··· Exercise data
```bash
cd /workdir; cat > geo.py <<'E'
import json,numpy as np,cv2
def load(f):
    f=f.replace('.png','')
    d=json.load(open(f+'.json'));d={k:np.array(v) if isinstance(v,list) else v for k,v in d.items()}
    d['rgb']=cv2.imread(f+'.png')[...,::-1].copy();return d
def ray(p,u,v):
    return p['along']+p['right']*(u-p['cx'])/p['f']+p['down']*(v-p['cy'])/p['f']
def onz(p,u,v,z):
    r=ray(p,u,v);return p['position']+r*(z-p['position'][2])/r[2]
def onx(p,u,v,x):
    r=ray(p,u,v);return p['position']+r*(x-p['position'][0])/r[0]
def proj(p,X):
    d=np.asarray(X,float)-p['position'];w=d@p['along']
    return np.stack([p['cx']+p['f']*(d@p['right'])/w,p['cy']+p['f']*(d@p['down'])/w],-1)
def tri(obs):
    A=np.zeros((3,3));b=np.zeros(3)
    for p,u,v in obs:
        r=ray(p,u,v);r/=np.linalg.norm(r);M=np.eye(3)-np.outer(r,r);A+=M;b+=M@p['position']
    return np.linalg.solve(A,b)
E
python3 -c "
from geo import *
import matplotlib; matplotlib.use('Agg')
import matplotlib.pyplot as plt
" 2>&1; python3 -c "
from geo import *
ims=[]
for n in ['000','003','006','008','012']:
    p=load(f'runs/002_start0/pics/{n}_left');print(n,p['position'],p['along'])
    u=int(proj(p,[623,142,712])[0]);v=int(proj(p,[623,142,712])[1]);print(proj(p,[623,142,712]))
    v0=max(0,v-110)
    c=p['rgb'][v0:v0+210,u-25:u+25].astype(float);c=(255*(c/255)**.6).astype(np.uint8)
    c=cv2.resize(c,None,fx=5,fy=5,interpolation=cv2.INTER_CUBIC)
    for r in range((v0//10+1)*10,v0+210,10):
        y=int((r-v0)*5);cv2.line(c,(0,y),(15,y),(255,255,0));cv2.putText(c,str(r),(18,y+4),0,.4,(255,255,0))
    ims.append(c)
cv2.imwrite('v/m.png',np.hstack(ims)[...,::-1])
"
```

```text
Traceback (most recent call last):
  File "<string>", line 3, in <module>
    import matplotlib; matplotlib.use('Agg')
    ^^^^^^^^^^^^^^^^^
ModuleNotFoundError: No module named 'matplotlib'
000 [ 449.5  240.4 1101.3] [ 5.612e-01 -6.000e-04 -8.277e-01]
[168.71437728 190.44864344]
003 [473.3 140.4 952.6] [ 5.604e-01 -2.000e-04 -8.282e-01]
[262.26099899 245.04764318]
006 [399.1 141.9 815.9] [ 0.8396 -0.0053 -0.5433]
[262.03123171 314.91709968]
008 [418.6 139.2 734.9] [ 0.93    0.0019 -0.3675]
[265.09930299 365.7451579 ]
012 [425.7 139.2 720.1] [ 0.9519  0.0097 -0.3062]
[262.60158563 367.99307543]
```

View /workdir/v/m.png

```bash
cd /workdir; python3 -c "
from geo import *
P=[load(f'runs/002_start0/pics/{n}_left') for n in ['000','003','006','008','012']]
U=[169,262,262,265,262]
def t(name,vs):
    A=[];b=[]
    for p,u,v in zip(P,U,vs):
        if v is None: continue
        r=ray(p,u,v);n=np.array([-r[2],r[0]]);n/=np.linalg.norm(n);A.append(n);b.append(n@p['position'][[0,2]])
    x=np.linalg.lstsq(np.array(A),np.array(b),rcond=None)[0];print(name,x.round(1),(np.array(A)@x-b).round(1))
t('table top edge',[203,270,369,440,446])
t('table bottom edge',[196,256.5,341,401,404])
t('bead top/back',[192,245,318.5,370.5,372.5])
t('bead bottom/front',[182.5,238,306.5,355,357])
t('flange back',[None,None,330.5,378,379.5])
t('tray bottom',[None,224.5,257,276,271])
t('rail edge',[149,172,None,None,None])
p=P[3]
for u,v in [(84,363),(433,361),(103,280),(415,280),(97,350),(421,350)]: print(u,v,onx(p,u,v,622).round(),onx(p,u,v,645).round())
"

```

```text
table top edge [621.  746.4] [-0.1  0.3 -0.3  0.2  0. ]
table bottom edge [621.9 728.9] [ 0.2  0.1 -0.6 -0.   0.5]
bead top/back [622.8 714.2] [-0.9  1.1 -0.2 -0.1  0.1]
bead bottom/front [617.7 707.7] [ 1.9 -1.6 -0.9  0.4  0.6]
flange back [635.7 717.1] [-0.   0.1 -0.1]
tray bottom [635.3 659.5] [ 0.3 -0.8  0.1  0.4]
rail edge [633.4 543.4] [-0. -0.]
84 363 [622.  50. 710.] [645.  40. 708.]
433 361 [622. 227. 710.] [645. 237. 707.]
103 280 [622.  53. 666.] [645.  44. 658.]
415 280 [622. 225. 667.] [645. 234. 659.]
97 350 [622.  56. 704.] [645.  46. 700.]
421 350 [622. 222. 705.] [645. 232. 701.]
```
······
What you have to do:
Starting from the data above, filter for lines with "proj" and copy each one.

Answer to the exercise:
def proj(p,X):
    u=int(proj(p,[623,142,712])[0]);v=int(proj(p,[623,142,712])[1]);print(proj(p,[623,142,712]))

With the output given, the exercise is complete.